User reviews confirm that the ABH12 comfortably accommodates 1.5 kg of rice with 2 kg of chicken — yielding approximately 50–60 servings. The 12-litre capacity with the 2/3 fill rule means approximately 8 litres of usable cooking space — enough for the layered rice, meat, and marinade of a large-scale biryani without overfilling and risking an overflow during dum cooking.
Yes. The polished hard anodised interior of the ABH12 is specifically noted as compatible with metal ladles. The hard anodised surface is harder than stainless steel and durable enough to withstand metal utensil contact. This distinguishes the ABH12 from the NBH12 (nonstick) version, where metal ladles should be avoided to protect the coating.
Allow the handi to cool completely before washing. Hand wash with warm water and mild dish soap using a soft cloth or sponge. For any rice or spice residue stuck at the base, soak in warm soapy water for 15–20 minutes before cleaning — the hard anodised surface releases food residue easily with a gentle soak. Avoid steel wool or abrasive scrubbers on the hard anodised surface. Do not put in a dishwasher.
Yes. The ABH12's hard anodised finish is elegant and professional-looking — it is designed to move directly from the cooktop to the dining table for serving. The reinforced fibreglass handles stay cool and provide a secure grip for carrying the handi to the table. Serving biryani directly from the cooking vessel retains heat, concentrates presentation, and reduces the number of vessels to clean after the meal.
The ABH12 carries a 5-year guarantee from the date of purchase from Hawkins Cookers Limited. For warranty service, contact Hawkins at service@hawkinscookers.com or (022) 24 440 807.
The Futura Bigboy Biryani Handi is available in 8 litre (ABH8/NBH8) and 12 litre (ABH12/NBH12) capacities — both available in polished hard anodised (ABH) and nonstick (NBH) variants. For smaller household biryani portions (4–6 persons), the Futura Cook n Serve Handi (ACH range) in 3.5L, 5L, and 7L sizes may be more appropriately sized.

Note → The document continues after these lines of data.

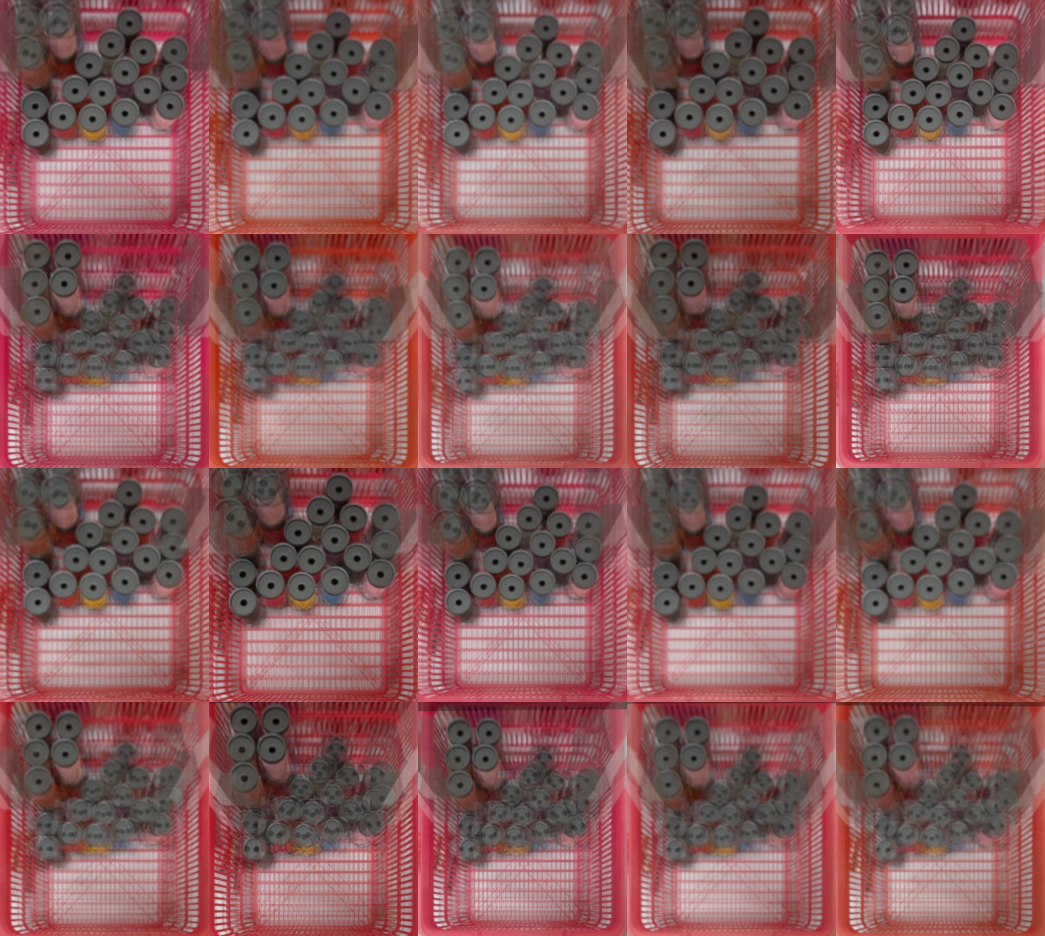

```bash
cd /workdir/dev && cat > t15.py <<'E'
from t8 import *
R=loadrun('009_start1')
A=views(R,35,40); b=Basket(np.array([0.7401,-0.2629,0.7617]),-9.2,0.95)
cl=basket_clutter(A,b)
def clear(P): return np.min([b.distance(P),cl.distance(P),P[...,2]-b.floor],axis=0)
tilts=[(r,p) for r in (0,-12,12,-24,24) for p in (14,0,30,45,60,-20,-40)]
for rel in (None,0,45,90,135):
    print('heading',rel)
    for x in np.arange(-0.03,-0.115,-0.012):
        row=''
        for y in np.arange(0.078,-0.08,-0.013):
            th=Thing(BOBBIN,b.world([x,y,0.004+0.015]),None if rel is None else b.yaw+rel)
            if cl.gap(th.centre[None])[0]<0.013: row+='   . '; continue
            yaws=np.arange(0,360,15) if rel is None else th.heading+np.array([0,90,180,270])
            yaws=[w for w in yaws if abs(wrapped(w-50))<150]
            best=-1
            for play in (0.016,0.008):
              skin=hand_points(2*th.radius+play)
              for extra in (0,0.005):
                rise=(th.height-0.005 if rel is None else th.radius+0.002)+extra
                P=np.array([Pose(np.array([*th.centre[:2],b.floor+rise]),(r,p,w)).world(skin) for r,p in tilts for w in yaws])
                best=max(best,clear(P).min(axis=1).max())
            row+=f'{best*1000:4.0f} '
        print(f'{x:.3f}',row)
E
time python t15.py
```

Dum cooking is the final stage of biryani preparation where the pot is sealed and placed on a very low flame (or hot coals) so the ingredients cook slowly in their own trapped steam. This gentle, enclosed cooking allows the rice to fully absorb the spiced meat juices, creates the characteristic fluffy, separate grain texture, and develops the deep layered flavour that distinguishes dum biryani. The ABH12's unique lid design — which recirculates condensed steam back into the food — enhances this effect by creating a self-sustaining moisture cycle inside the vessel, producing more flavourful, evenly moist biryani than a conventional lid allows.